Ripple Prime’s revenue has already tripled year-over-year, and the firm is embedding itself deeper into traditional market plumbing. On May 13, Crossover Markets launched CROSSx Disclosed, a platform that lets institutional participants tap more than 30 OTC liquidity providers. Ripple Prime serves as the prime broker for netting and settlement, with the matching engine capable of processing up to one million orders per second. The goal is capital efficiency: clients can customise liquidity pools and streamline post-trade processes.
The push extends to Latin America, where Ripple is building automated market maker infrastructure for banks in Brazil alongside UDAX, Levery and FGV, with a VASP licence application underway to secure regulatory footing in the region.

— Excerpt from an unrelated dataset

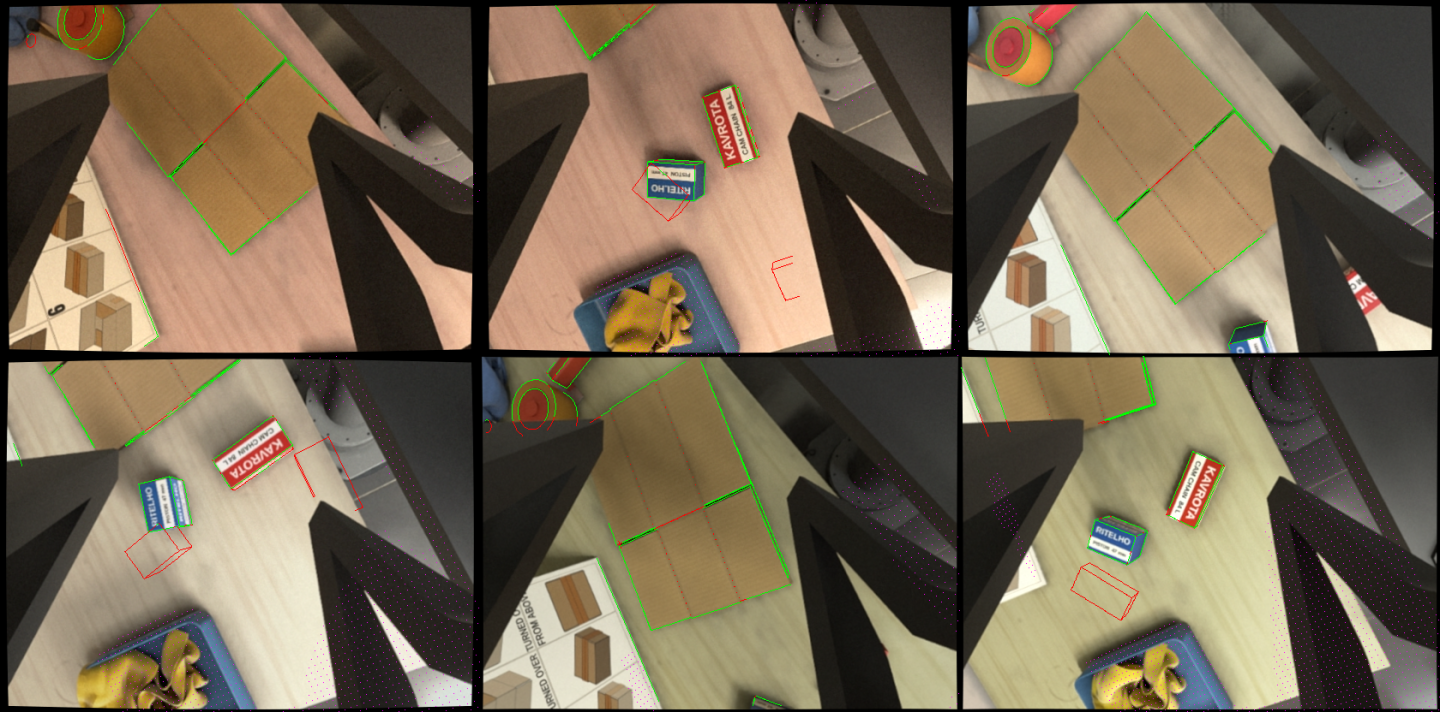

On-Chain Activity Accelerates
The XRP Ledger is seeing a surge in real-world usage. Transaction volumes jumped 65% over the past twelve months to 71 million. A notable milestone came from a pilot that saw JPMorgan, Mastercard and Ondo Finance execute a cross-border tokenised redemption of U.S. Treasury bonds in under five seconds — a demonstration of the ledger’s utility for institutional-grade settlements.
The RLUSD stablecoin, built on the same ecosystem, has grown its market capitalisation to roughly $1.6 billion, placing it among the 60 largest cryptocurrencies. Higher stablecoin liquidity within the XRP network bolsters the usable float for trading and payments.
The Senate Vote That Could Reshape XRP’s Legal Status
All these developments converge on a single political event this Thursday: the Senate Banking Committee’s markup of the CLARITY Act. The bill aims to clarify jurisdictional lines between the SEC and CFTC for digital assets, and a specific definition of “network tokens” could classify XRP as a commodity for secondary-market sales — a legal distinction that would sharply reduce regulatory overhang.
More than 100 amendments have been filed, making the outcome uncertain, but prediction markets currently assign a 60% to 79% probability of passage in 2026. Even so, this week’s hearing is the most concrete legislative test yet for XRP’s institutional narrative.
Technically, XRP is trading inside a symmetrical triangle pattern. A sustained break above the $1.48–$1.50 resistance zone could open upside targets toward $1.60–$1.80, while key support sits at $1.40–$1.42. The upcoming Senate action will determine whether the accumulation beneath the surface finally translates into a breakout or keeps XRP pinned in its current range.